After the end of their 90-day preventive detention, the Rangers had handed over Shoaib Warsi and Zohair Siddiqui to NAB for questioning them about misusing their powers. The NAB investigators had first produced the suspects before a judicial magistrate (south), Javed Iqbal Malik, who was performing special duty on account of the holiday due to the urs of Shah Latif Bhittai, and requested for a transit remand but the judge concerned declined adding that he did not have the authority to grant it.

Later, the two accused were presented before the accountability court concerned.

The Rangers had detained the officials for three months on charges of embezzling funds and financing terrorism a few days after the arrest of Dr Asim in August.

The defence counsel for the two detainees told the court that Shoaib Warsi and Zohair Siddiqui were arrested by the Rangers and had faced a long detention during which the NAB had also interrogated them for seven hours.

Now they needed no interrogation, the counsel added. The counsel alleged that the two men were being tortured for recording a confessional statement.
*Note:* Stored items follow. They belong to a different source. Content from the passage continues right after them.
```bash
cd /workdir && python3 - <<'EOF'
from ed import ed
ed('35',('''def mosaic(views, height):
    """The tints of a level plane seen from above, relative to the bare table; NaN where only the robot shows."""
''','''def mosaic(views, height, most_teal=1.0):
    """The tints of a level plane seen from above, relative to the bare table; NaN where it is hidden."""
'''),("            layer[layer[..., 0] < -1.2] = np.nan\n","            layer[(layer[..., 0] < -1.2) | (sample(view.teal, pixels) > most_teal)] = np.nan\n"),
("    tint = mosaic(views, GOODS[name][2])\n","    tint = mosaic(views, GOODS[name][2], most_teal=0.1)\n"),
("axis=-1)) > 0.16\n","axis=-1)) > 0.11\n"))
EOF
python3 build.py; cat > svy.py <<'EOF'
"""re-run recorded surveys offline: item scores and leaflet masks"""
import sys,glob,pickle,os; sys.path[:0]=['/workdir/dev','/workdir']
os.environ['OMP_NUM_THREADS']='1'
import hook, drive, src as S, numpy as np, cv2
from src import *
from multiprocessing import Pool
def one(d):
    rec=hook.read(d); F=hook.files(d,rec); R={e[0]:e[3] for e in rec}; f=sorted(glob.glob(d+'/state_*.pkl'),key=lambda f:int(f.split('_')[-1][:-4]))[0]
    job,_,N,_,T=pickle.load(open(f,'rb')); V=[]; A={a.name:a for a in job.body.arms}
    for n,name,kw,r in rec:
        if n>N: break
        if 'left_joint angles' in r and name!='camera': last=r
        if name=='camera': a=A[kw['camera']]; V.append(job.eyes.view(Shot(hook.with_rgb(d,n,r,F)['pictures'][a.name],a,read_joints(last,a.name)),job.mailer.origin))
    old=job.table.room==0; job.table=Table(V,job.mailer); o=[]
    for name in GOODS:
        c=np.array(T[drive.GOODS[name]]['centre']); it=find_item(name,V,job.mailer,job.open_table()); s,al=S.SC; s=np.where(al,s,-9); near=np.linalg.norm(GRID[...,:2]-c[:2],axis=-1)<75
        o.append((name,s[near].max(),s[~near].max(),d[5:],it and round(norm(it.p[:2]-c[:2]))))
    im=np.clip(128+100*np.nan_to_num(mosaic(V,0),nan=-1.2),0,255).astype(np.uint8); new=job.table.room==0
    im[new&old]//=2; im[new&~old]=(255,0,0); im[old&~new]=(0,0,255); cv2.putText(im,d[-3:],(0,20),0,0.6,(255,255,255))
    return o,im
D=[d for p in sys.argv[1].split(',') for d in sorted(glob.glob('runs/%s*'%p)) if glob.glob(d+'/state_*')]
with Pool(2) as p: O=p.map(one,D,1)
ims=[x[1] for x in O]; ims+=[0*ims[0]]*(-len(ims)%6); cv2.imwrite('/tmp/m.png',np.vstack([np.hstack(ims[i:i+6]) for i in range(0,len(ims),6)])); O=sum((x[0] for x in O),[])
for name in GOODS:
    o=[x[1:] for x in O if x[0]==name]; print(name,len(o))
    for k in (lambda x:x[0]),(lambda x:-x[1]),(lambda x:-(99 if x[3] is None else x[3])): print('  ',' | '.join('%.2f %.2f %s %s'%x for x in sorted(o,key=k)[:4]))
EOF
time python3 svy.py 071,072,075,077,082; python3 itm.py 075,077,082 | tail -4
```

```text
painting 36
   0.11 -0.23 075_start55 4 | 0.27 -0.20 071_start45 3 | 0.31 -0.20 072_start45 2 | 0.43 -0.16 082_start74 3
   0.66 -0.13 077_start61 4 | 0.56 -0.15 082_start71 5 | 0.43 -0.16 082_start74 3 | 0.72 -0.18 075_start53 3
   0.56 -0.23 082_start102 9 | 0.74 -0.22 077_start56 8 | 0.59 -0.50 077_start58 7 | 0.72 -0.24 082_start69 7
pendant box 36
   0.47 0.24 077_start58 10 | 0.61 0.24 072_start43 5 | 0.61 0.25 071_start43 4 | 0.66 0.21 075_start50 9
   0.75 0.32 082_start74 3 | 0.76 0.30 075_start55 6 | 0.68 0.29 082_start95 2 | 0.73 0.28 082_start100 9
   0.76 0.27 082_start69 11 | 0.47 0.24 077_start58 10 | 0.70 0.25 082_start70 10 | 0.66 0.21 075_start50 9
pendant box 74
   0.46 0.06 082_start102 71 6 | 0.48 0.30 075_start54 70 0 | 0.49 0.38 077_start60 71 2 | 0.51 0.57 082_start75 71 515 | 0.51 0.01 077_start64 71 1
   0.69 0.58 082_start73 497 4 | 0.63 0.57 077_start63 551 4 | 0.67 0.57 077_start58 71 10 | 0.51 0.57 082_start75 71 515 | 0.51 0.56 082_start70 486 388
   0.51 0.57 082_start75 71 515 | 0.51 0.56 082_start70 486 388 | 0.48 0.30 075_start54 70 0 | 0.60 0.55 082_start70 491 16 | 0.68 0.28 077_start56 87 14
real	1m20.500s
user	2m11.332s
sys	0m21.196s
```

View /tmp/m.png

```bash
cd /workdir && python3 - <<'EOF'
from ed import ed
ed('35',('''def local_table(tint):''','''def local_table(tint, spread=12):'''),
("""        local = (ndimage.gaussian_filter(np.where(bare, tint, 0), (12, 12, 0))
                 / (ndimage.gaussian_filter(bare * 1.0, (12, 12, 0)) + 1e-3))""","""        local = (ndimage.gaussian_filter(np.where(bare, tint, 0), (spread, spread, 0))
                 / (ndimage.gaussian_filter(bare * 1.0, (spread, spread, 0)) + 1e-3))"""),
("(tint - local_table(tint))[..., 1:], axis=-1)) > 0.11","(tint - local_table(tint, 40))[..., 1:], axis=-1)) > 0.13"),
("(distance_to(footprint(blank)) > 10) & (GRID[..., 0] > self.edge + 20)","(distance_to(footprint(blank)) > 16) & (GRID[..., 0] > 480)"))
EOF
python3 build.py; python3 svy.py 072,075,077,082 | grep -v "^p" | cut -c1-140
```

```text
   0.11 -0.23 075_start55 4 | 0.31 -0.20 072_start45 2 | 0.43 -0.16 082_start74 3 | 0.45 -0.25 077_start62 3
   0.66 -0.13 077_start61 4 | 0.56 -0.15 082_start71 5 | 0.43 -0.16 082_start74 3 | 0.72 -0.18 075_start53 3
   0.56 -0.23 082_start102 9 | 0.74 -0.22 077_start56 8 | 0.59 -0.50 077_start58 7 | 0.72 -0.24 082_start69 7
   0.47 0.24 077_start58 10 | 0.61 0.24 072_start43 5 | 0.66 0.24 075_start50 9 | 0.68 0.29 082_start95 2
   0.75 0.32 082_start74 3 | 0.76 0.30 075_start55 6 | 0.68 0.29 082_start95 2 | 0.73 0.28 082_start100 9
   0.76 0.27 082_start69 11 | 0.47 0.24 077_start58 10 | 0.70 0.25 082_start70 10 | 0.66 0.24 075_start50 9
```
The court, however, went on to grant a 14-day physical remand.

SHC seeks NAB comments

The Sindh High Court on Thursday directed the deputy prosecutor general of the National Accountability Bureau (NAB) to file comments on a petition of former federal minister Dr Asim Hussain seeking his release on bail in a reference filed by the bureau pertaining to the alleged misuse of trust land, money laundering, illegal appointments and awarding of contracts in the Sui Southern Gas Company.

Hussain has been booked by the Sindh Police and NAB in cases over charges of harbouring of terrorists and making illegal appointments while awarding contracts in the gas company, following a report submitted by a Joint Investigation Team.

The petitioner’s counsel submitted that NAB had arrested his client without producing any sufficient material and under Section 24 of the NAB Ordinance. He said the NAB authorities did not produce any authorisation letter from the bureau chairman for obtaining the remand of the petitioner, which was unlawful, and requested the court to release Hussain on bail on the grounds that sufficient evidence had not been produced against him.

NAB’s deputy prosecutor general sought time to file comments on the petition while the bureau’s counsel opposed the petition, stating that the probe against Hussain was under way and he could not be granted bail in the initial stages of the investigation.

The court while adjourning the matter directed the NAB counsel to file comments within two weeks.

It also adjourned the hearing of the petition of the Pakistan Rangers about the transfer of the investigation officer in Hussain’s trial for allegedly harbouring terrorists, on request of the Rangers’ counsel who wanted to file a copy of an of the administrative judge of the anti-terrorism courts on the petition.

The Rangers had challenged the transfer of the investigation officer as well as dropping the anti-terrorism sections in the case.

The Rangers’ counsel had submitted in the petition that police high-ups had transferred the investigation officer of the case who had recorded statements of witnesses, and had instead appointed DSP Altaf Hussain who had dropped terrorism sections from the case and released Hussain on bail even though sufficient evidence had been found to establish the case.

Hussain, a close aide of former president Asif Ali Zardari, has been booked in cases pertaining to providing medical treatment to members of banned outfits.

The FIR case registered by the Rangers alleged that he provided medical treatment and shelter to terrorists belonging to banned outfits, the MQM and Lyari gangs on the instruction of Muttahida Qaumi Movement leaders Abdul Rauf Siddiqui, Waseem Akhtar, Anees Qaimkhani and Saleem Shahzad and Pakistan People’s Party leader Qadir Patel.